Technology Scouting

Cancer researchers have already succeeded in using nanorobotics to shrink tumors. Self-learning algorithms independently trawl through the flood of medical data to report any anomalies. In logistics, service robots are capable of sorting out 200,000 parcels every day. But what does all this have to do with aircraft maintenance? A whole lot, actually!

Aeroacoustics – more commonly known as "aircraft noise" – and fuel consumption are both factors that every airline is keen to reduce. Both are mutually dependent, as the better the aerodynamics of an aircraft, the quieter it is and the less kerosene it consumes. Flow simulations are the fundamental technology used to optimize an aircraft's aerodynamics. Kai is supervising 15 projects that are examining how retrofits can improve the aerodynamics of an aircraft. Topics range from reducing the noise emissions from landing gear during take-off and landing right through to finding the satellite antenna's perfect position on the fuselage to provide on-board internet. Good ideas are always worth a try. 

Landing gear – how can we reduce noise levels?

The main source of noise emissions during the approach is the landing gear because wakes filled with vorticies build up behind all the cylinders, cables and wires, and emit noise. It was initially suggested that placing a shield in front of the extended landing gear would keep air currents away from the landing gear and thus reduce the noise pollution. No sooner was the idea put forward than the project began. "The flow simulation showed, however, that local fields with high air velocity form around the edges of these shields, which in turn generates noise – just in a different place," explains Kai. "Together with the DLR [German Aerospace Center], we are now investigating whether suspending a mesh in front of the landing gear could divert and slow down the air currents in such a way that noise emissions would be reduced. Thus far, it looks as if this technology might really help us reduce noise during the approach."

On-board internet – where should the radome go?

Although the radome on an aircraft's fuselage always has an adverse effect on aerodynamics, it is essential as a cover for the antenna that receives satellite transmissions. Findings gained from recent flow simulations are once again being harnessed to determine where best to install the radome on the fuselage and optimize its design from a flow mechanics perspective. "Parasitic drag is almost halved when the radome is installed on the front third section of the fuselage rather than in the middle", says Kai. "Thanks to the simulations, we are now also able to prove that a cleverly chosen installation point for the radome has a greater influence on the aircraft's kerosene consumption than airlines previously thought."

On-board internet – where should the radome go?
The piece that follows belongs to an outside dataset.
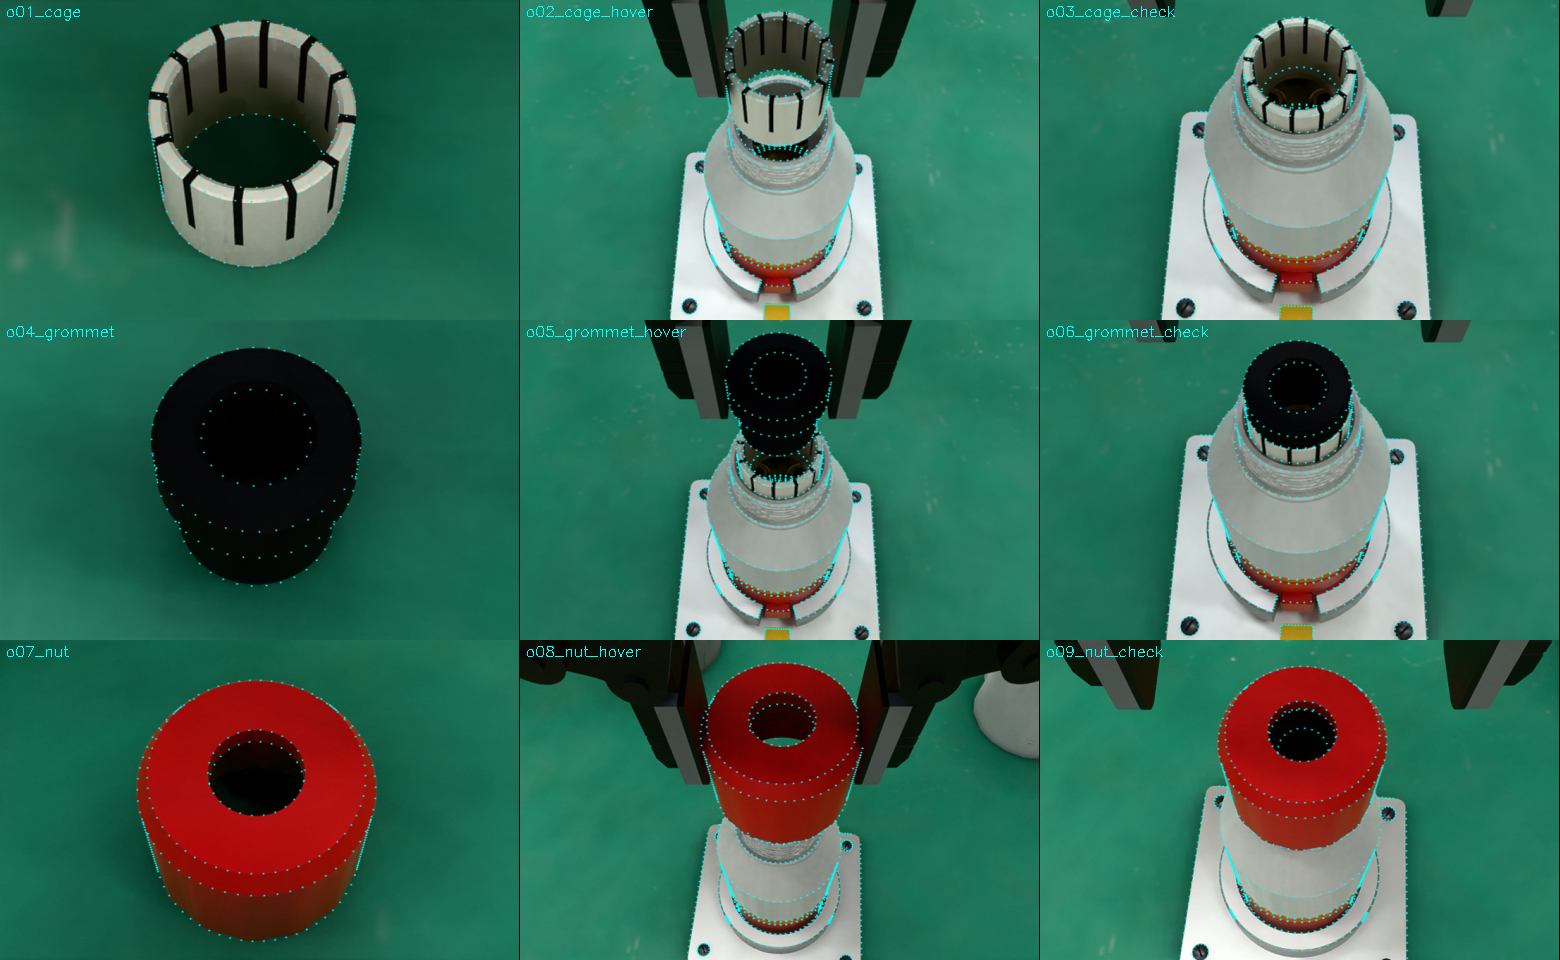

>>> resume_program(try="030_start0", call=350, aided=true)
Technology manager and program leader Gerrit is coordinating the MRO 4.0 project bringing exciting and mature digitalization opportunities onto our shop floors. "What these projects have in common is that they all boost efficiency," explains Gerrit. "And I'm not just focusing on one area here. I'm keen to see technology put to good use across all our repair areas – from engines to base maintenance." 

Tracking tools and equipment

Searching for tools takes up valuable time, so being able to lay your hands on them easily makes a huge difference. In this regard, digitalizing workshops means tracking tools and equipment. Staff in the Ground Support Equipment department, for instance, can already locate any equipment that features a drawbar or ignition switch straight away. Thanks to the use of appropriate hard- and software, searching vast hangars and outside areas for the right towbar is now a thing of the past. Trackers, gateways (antennae) and established hardware are used to pinpoint equipment and special visualization software has been developed in-house. All trackers are fitted with on-board sensors that can be flexibly configured as needed and extended using existing external sensors such as those found in vehicles (via CAN bus). As a result, the system can display all relevant data and even be programmed to issue messages and initiate actions autonomously. To achieve this, existing sensors are incorporated and networked and external sensors are brought on board, too. All this makes it possible for staff to identify the location and condition of a tool or piece of equipment.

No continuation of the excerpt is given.